A total of 61 people were killed on Sunday, most of them were Islamic State (IS) militants, in clashes, air strikes and gunfire across Iraq, security sources said.
In Anbar province, the army artillery pounded IS positions in Saggara area near the city of Haditha, some 200 km northwest of the Iraqi capital of Baghdad, leaving 26 IS militants killed along with destroying two of their vehicles, a provincial security source told Xinhua on condition of anonymity.
Meanwhile, the security forces and allied Sunni militias repelled sporadic attacks by the IS militants on military positions in three villages and Alous area near the IS-held city of Heet, some 160 km west of Baghdad, killing 15 IS militants and destroyed eight of their vehicles, the source said.
Also in the province, up to 10 people were killed and 19 others wounded in air strikes by Iraqi aircraft on several districts in the IS-seized city of Fallujah, some 50 km west of Baghdad, the source added.
Residents in Fallujah and nearby areas frequently accused the Iraqi army of indiscriminately targeting their neighborhoods, but the Defense officials denied and said that they are targeting militants.
The IS group has seized most of Anbar province and tried to advance towards Baghdad during the past few months, but several counter attacks by security forces and Shiite militias have pushed them back.
In Salahudin province, the security forces and allied militias known as Hashd Shaabi, or popular mobilization, attacked an IS position at a desert area near the city of Samarra, some 120 km north of Baghdad, killing nine IS militants and destroying two of their vehicles carrying arms and ammunition, a provincial security source told Xinhua.
Since March 2, security forces and thousands of allied Shiite and Sunni militias have been involved in Iraq's biggest offensive in order to recapture from IS militants the northern part of Salahudin province, including Tikrit and other key towns and villages.
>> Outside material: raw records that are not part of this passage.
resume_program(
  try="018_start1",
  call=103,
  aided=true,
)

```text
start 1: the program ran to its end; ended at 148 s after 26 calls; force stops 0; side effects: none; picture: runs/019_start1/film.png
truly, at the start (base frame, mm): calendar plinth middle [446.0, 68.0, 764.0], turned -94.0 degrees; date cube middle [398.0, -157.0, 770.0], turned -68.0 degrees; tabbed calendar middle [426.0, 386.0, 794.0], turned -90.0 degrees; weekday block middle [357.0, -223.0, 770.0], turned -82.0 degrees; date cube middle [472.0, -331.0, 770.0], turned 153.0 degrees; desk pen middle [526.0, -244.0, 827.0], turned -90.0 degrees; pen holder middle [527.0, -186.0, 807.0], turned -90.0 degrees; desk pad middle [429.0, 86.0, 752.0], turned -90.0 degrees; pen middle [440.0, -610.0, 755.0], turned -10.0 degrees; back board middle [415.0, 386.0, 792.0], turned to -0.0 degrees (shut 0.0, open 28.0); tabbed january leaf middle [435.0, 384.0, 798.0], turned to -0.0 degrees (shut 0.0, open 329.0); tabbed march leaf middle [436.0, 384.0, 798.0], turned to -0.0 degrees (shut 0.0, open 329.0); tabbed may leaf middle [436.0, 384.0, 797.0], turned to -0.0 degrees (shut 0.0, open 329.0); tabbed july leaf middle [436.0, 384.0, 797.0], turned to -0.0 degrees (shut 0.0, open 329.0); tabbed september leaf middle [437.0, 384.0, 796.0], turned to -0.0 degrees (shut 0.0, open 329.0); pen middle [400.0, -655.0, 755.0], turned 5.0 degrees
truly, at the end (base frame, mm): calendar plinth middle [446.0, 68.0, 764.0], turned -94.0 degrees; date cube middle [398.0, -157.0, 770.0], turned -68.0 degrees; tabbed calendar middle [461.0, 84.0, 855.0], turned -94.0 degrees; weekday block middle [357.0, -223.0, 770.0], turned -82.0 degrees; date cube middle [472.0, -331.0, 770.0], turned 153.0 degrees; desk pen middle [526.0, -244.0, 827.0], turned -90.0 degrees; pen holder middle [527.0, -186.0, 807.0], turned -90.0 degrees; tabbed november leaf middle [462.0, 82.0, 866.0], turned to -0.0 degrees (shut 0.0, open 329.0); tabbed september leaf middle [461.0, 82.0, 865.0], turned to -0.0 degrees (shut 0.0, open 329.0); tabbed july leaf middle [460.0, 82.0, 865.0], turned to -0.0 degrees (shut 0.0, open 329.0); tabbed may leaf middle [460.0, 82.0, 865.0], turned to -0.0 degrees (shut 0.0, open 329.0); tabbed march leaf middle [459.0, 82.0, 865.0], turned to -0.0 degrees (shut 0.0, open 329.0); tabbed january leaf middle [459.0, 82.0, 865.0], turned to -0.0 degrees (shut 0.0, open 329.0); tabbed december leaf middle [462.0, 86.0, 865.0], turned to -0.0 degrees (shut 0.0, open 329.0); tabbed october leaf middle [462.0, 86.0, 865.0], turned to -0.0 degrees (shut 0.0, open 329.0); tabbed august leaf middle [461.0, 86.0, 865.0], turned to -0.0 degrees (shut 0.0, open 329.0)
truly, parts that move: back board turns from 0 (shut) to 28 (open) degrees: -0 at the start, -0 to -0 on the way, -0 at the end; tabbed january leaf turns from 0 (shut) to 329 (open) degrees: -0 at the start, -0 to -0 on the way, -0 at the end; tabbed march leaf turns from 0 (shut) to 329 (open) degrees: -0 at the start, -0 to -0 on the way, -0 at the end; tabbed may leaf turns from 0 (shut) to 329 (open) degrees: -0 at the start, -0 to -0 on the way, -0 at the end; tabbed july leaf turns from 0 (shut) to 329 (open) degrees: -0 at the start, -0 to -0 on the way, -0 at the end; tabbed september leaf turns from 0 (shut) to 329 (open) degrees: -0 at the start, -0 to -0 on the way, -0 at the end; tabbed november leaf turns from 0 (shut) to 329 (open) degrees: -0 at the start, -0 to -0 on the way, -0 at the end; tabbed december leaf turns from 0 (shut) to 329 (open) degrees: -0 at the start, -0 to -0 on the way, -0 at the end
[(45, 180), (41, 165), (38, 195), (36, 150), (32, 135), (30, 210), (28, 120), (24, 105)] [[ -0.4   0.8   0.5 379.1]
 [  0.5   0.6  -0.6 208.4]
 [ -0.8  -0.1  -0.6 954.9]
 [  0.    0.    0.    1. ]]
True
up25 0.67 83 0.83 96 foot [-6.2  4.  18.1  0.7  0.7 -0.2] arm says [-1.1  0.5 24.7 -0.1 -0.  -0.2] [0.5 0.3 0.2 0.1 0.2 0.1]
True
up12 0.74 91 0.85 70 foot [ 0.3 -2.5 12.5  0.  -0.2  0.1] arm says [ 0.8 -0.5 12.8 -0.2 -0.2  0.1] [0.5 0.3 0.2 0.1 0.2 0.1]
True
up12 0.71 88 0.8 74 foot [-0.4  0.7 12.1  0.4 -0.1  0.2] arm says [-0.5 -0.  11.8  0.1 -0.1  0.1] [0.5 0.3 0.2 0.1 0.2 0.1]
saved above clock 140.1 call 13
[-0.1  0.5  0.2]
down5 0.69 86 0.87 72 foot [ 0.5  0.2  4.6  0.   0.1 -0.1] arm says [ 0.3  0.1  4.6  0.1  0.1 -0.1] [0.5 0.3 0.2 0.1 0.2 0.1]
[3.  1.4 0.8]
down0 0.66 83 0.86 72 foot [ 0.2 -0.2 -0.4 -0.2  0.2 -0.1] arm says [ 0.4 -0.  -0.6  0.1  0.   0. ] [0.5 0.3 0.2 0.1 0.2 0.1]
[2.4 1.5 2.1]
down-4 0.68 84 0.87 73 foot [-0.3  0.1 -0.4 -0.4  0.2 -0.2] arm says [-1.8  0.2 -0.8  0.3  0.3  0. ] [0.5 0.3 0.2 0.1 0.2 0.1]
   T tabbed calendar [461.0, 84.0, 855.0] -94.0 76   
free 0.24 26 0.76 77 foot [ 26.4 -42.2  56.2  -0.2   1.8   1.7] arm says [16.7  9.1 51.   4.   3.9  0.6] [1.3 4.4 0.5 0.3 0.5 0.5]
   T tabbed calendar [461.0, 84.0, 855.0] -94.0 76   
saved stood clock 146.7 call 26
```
The security situation in Iraq has drastically deteriorated since June last year, when bloody clashes broke out between Iraqi security forces and IS militants. The IS took control of the country's northern city of Mosul and later seized swathes of territories after Iraqi security forces abandoned their posts in Nineveh and other predominantly Sunni provinces.
Earlier, a police source from the city of Kirkuk, some 250 km north of Baghdad, told Xinhua that unidentified gunmen shot dead Saad Hassan al-Karbalie, head of operations in the state-owned North Oil Company, while he was leaving his office in the afternoon heading to his house in the city.
The ethnically mixed city of Kirkuk is part of the disputed areas claimed by the Kurds and both Arabs and Turkomans. The Kurds want to incorporate the areas on the edge of their Kurdistan region, but their move is fiercely opposed by Baghdad government.
Iraq has been witnessing some of the worst violence in years. Terrorism and violence have killed at least 12,282 civilians and wounded 23,126 others in 2014, according to United Nations report.